Оно, конечно, для укрепления здоровья не мешало бы еще немножко понежиться в спокойной обстановке, набраться побольше сил. Но наивно было полагать, будто больничная палата совсем изолирована от внешнего мира. Его и тут донимали по служебным делам. Так что ни о каком безделье не могло быть и речи. Да и такое безделье было просто противно натуре Ибрахана, ему как-то совестно было лежать в больнице, когда кругом бил полнокровный пульс жизни.

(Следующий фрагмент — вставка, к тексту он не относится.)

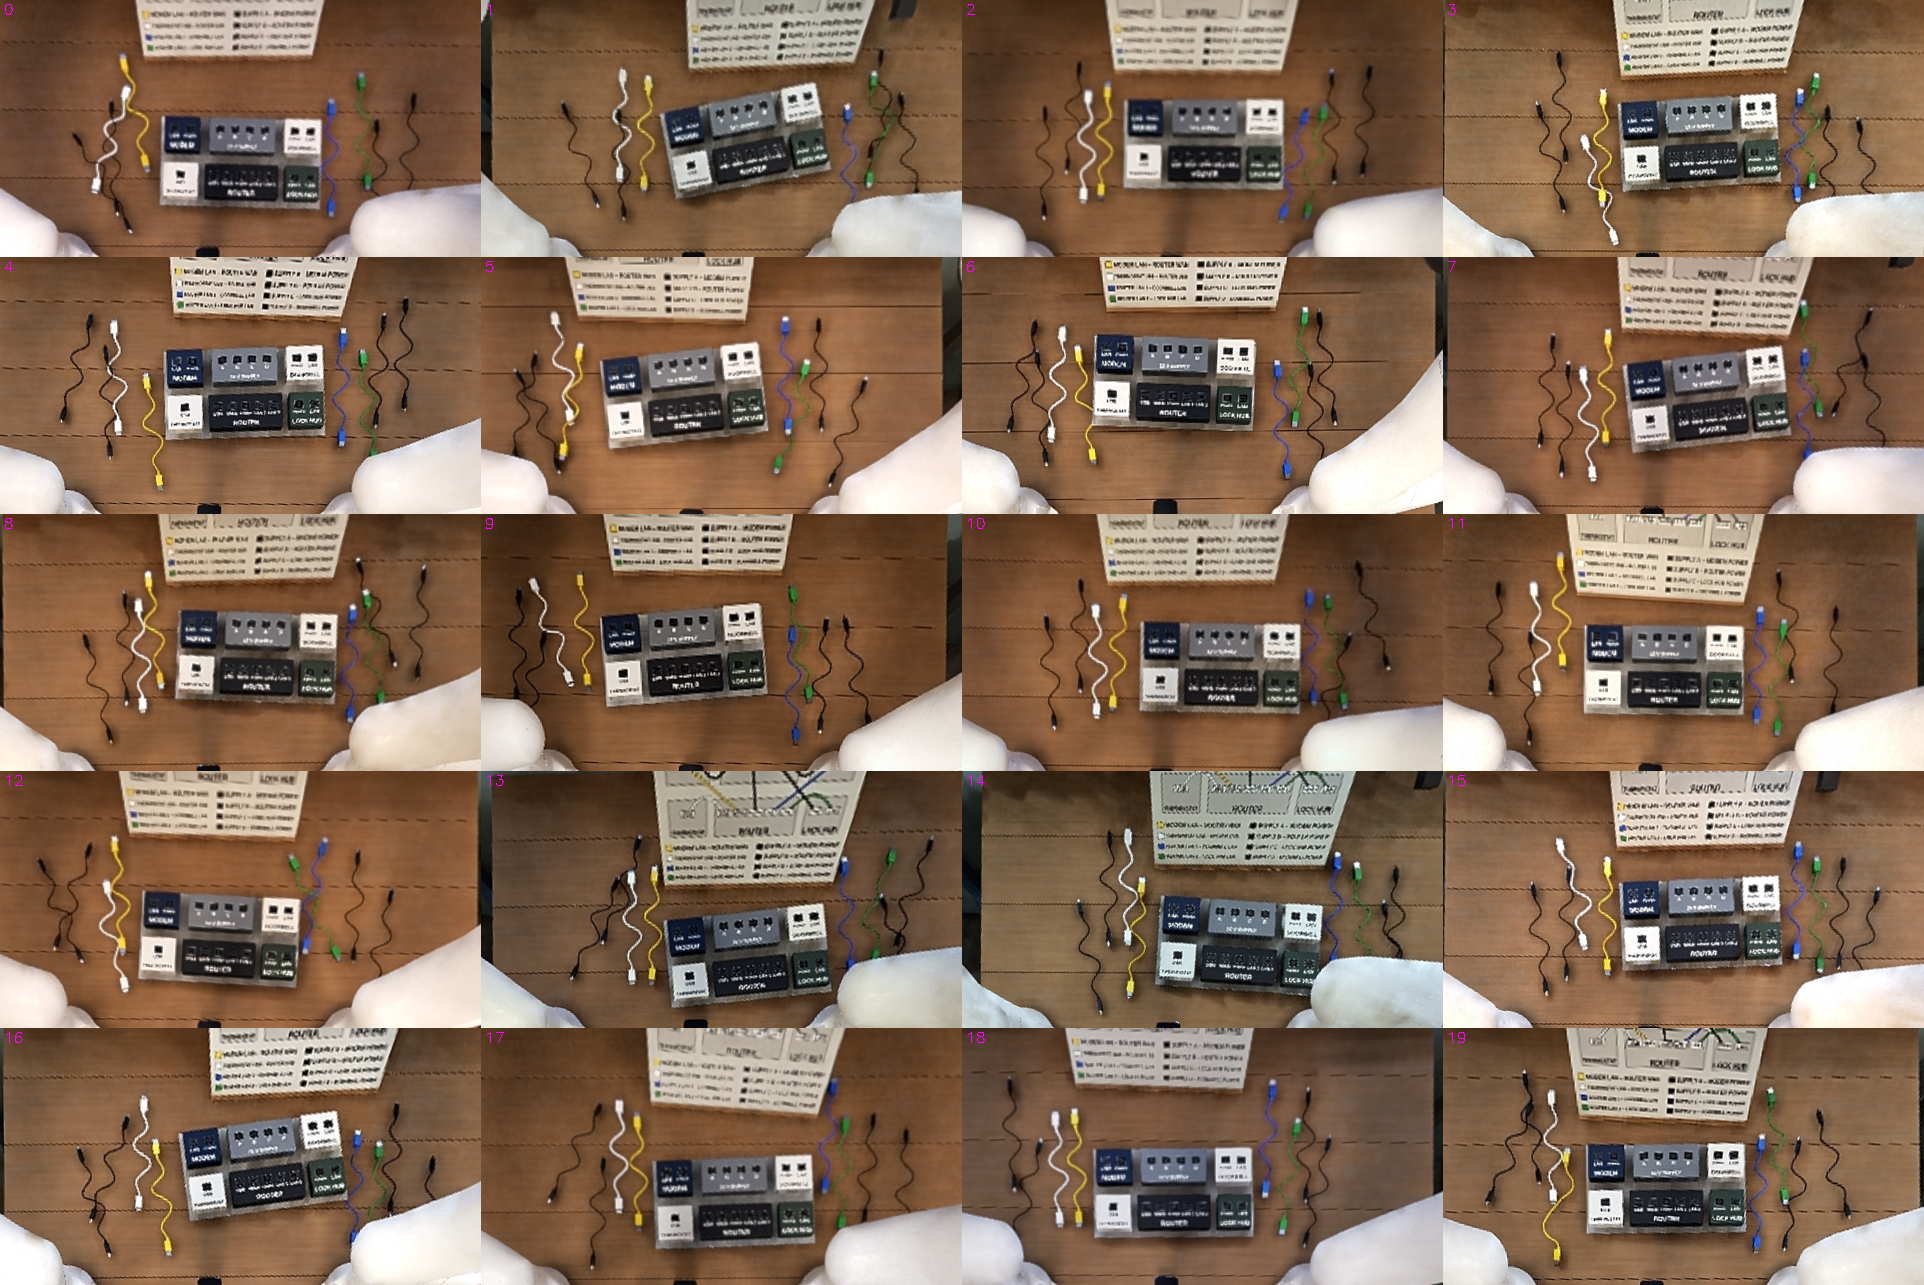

Положа руку на сердце Ибрахан честно сам себе признался, что уже окреп и здоров и готов взвалить на окрепшие плечи тяжкое бремя руководства комбинатом.
Сегодня он вышел из дому раньше обычного, ему хотелось по дороге в комбинат спокойно обдумать, с чего, собственно, начать рабочий день. За время его болезни накопилось множество вопросов, всех сразу не решишь. Тут и накренившаяся водокачка, и незаконченное строительство туннельной печи, и долгое молчание Акопа, неизвестно где сейчас сбывающего злополучные топорища… Чем больше он приближался к комбинату, тем больше всплывало всяких нерешенных проблем.
У проходной его встретил расплывшийся в дружеской улыбке Ярмухамет. Его приветливое и неизменное: «Все спокойно, никаких чепэ нет» — несколько вернуло Ибрахану душевное равновесие. Но у самой конторы его ждал неожиданный и неприятный сюрприз.
У кабинета Ибрахана дожидалась взъерошенная и растрепанная супруга Факая. Тучная, как и сам Факай, она вся тряслась, словно студень, истерически взвизгивала, не в состоянии произнести и слова.
— Что случилось? — спросил Ибрахан. В ответ послышалось невнятное:
— Факай… Факай…
— Что с Факаем?
Женщина продолжала трястись, ничего, кроме «Факай…», от нее добиться невозможно было. Подошедшая Аклима дала ей воды, и тогда удалось выудить еще одно слово:
— Пропал…
— Как пропал?
— Очень просто. — Женщина наконец пришла в себя и могла толком объяснить: — Очень просто, не пришел домой ночевать.